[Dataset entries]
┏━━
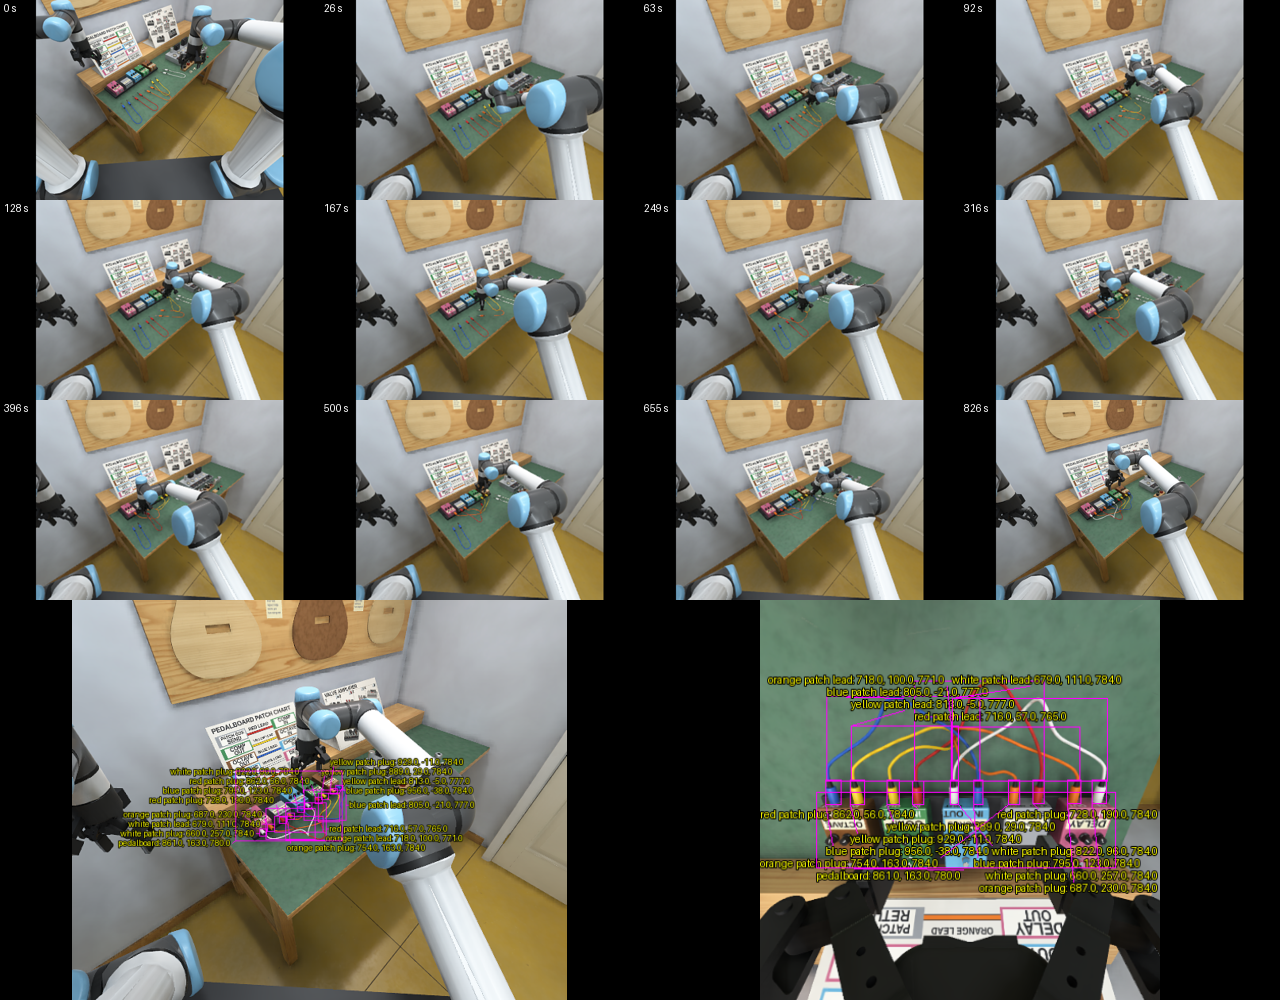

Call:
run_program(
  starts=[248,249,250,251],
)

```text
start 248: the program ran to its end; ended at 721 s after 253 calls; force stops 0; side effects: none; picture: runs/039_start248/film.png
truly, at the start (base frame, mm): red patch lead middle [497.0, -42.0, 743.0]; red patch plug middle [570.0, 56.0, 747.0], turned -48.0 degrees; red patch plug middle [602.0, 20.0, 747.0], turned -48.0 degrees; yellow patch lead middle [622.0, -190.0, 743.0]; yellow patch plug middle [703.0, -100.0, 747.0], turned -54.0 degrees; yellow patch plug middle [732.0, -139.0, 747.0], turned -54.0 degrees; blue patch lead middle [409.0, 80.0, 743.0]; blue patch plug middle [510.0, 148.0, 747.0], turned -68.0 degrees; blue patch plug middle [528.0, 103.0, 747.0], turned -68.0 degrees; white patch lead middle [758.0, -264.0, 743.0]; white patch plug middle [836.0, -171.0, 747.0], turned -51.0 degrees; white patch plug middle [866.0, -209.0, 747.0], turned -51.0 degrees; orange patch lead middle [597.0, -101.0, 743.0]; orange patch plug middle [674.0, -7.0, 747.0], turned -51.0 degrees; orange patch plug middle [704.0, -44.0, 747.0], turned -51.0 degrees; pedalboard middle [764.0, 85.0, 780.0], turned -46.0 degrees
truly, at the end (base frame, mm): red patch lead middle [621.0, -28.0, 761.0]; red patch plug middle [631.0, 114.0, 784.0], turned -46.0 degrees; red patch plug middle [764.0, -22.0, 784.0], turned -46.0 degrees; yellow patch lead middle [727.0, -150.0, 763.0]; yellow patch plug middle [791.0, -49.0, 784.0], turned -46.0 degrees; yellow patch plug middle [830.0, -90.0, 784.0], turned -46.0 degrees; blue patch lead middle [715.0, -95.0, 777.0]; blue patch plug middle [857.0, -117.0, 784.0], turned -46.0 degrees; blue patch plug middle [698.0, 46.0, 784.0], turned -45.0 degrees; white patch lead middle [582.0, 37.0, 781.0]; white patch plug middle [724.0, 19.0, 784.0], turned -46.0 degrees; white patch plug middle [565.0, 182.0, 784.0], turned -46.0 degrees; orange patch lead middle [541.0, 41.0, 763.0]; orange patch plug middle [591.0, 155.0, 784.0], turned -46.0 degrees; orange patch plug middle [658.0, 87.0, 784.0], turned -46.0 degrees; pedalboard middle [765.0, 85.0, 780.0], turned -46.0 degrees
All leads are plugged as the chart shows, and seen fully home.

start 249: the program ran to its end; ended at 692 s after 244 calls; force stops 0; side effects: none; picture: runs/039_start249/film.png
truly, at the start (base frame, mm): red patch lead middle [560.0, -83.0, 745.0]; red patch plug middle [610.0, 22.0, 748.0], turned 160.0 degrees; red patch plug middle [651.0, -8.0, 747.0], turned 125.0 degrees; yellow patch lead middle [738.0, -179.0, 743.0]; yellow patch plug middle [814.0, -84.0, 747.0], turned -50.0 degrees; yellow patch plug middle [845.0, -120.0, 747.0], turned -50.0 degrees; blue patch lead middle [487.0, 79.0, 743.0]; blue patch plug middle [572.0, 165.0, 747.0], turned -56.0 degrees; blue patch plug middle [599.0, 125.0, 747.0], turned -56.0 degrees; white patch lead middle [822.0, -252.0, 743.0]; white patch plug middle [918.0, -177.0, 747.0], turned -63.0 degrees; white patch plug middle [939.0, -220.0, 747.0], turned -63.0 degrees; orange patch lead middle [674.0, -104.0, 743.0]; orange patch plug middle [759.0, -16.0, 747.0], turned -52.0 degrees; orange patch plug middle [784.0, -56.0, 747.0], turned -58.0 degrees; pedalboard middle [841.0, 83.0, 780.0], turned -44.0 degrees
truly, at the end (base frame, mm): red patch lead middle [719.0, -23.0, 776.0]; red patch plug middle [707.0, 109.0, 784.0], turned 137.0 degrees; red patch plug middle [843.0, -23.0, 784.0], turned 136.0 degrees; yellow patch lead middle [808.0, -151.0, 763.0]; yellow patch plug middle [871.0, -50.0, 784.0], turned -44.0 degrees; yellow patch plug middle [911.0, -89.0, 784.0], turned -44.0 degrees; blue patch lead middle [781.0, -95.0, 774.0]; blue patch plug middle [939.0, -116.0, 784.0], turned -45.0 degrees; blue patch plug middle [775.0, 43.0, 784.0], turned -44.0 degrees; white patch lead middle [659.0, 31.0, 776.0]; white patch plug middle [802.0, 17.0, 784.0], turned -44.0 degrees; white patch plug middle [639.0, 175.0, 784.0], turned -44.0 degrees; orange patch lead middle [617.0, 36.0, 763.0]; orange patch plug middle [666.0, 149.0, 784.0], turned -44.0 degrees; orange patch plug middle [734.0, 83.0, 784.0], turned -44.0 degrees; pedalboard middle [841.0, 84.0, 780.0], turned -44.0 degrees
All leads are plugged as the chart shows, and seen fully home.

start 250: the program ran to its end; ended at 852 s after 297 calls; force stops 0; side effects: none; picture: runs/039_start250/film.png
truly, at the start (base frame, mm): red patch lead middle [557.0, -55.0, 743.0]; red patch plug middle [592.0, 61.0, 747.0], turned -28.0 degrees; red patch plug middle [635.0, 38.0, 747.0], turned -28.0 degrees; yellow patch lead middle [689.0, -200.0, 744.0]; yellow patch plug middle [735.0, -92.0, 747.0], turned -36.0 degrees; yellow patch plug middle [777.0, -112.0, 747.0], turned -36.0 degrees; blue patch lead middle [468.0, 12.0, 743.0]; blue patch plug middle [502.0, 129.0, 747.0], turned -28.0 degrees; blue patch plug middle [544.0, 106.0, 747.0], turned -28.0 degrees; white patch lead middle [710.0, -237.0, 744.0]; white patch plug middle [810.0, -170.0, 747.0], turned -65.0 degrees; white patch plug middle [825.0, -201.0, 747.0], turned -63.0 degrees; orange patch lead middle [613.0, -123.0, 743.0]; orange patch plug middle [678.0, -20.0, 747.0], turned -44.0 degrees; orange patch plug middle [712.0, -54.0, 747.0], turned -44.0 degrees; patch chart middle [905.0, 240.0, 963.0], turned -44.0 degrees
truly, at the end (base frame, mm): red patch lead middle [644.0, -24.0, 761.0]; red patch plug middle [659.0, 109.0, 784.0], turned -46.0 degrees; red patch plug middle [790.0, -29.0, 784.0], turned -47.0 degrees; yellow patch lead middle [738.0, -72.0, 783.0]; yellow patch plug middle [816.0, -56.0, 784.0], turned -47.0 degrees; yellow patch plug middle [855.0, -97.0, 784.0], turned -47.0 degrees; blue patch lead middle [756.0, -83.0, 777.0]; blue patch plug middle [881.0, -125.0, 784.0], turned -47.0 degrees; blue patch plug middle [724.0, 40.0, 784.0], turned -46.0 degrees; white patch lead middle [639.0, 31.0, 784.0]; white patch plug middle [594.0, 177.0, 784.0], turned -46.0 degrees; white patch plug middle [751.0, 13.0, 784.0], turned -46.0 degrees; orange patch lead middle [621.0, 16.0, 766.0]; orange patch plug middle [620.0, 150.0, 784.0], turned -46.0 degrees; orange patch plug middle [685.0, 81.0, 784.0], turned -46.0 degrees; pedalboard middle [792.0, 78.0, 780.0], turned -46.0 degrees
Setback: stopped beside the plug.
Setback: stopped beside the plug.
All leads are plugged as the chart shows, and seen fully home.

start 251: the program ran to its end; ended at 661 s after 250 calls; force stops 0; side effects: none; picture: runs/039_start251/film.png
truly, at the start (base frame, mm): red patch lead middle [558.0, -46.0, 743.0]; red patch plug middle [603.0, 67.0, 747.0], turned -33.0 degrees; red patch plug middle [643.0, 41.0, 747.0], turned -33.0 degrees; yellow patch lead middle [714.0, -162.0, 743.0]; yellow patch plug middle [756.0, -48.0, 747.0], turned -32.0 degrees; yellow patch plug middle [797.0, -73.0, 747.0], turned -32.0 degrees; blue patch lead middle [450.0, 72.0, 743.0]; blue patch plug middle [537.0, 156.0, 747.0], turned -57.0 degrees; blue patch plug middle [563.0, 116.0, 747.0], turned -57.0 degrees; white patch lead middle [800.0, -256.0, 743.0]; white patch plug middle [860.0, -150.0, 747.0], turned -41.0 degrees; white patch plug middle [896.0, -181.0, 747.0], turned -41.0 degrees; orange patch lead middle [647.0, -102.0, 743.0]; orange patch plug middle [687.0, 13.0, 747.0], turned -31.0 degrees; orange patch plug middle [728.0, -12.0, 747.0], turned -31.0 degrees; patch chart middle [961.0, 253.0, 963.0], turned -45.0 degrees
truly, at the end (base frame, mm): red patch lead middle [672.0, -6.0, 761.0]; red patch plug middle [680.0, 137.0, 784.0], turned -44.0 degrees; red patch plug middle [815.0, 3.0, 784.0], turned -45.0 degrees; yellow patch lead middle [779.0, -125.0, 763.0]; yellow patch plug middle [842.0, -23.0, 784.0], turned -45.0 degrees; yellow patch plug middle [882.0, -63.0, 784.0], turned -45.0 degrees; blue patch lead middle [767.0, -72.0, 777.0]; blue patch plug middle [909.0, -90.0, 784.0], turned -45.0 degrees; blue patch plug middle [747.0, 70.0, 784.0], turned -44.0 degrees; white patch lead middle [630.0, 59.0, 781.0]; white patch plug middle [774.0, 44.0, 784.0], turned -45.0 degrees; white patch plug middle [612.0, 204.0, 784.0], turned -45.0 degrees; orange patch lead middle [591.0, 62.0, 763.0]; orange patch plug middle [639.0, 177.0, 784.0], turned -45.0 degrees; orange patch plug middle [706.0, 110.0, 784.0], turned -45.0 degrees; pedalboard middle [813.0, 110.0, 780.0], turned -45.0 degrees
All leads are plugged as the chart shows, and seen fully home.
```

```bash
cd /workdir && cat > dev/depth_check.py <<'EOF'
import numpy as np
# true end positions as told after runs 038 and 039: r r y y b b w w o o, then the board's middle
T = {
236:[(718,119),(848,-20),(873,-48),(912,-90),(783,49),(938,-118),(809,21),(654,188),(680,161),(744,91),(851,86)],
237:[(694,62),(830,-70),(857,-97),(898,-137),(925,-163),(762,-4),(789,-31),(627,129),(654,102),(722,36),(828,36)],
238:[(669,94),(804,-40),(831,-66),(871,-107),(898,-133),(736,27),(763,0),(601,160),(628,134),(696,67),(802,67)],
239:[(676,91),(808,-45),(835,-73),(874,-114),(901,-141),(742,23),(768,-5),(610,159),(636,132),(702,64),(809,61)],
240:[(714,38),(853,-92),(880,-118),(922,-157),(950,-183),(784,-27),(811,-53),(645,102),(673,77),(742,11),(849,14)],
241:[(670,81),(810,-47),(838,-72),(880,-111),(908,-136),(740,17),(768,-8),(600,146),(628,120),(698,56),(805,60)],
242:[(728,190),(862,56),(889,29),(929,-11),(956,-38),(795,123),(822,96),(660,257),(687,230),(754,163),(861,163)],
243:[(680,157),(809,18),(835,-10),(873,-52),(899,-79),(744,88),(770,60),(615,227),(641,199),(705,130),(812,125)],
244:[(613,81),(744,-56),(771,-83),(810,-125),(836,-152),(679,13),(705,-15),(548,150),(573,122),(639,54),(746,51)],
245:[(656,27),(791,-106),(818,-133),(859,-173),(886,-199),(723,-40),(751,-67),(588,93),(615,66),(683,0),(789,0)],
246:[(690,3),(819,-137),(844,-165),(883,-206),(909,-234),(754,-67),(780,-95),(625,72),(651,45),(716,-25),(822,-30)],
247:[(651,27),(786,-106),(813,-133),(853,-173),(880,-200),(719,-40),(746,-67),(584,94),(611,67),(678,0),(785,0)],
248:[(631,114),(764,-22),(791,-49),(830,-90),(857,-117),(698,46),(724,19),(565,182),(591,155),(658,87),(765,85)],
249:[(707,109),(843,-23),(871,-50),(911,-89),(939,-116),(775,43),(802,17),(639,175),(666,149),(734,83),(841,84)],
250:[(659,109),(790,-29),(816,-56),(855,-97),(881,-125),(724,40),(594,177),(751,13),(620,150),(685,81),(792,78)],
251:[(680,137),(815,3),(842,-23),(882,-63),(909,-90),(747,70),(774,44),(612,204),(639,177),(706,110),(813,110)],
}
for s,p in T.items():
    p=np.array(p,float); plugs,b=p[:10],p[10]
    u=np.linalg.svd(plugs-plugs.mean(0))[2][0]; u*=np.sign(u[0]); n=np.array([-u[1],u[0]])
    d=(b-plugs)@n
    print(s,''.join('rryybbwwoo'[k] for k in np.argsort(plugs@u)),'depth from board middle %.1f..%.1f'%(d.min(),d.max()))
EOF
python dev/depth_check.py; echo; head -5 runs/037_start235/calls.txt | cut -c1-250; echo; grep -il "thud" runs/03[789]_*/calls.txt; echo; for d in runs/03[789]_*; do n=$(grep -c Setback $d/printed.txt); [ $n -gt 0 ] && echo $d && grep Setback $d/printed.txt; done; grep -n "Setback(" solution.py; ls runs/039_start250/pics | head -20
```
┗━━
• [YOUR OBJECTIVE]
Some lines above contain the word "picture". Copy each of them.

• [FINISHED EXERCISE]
start 248: the program ran to its end; ended at 721 s after 253 calls; force stops 0; side effects: none; picture: runs/039_start248/film.png
start 249: the program ran to its end; ended at 692 s after 244 calls; force stops 0; side effects: none; picture: runs/039_start249/film.png
start 250: the program ran to its end; ended at 852 s after 297 calls; force stops 0; side effects: none; picture: runs/039_start250/film.png
start 251: the program ran to its end; ended at 661 s after 250 calls; force stops 0; side effects: none; picture: runs/039_start251/film.png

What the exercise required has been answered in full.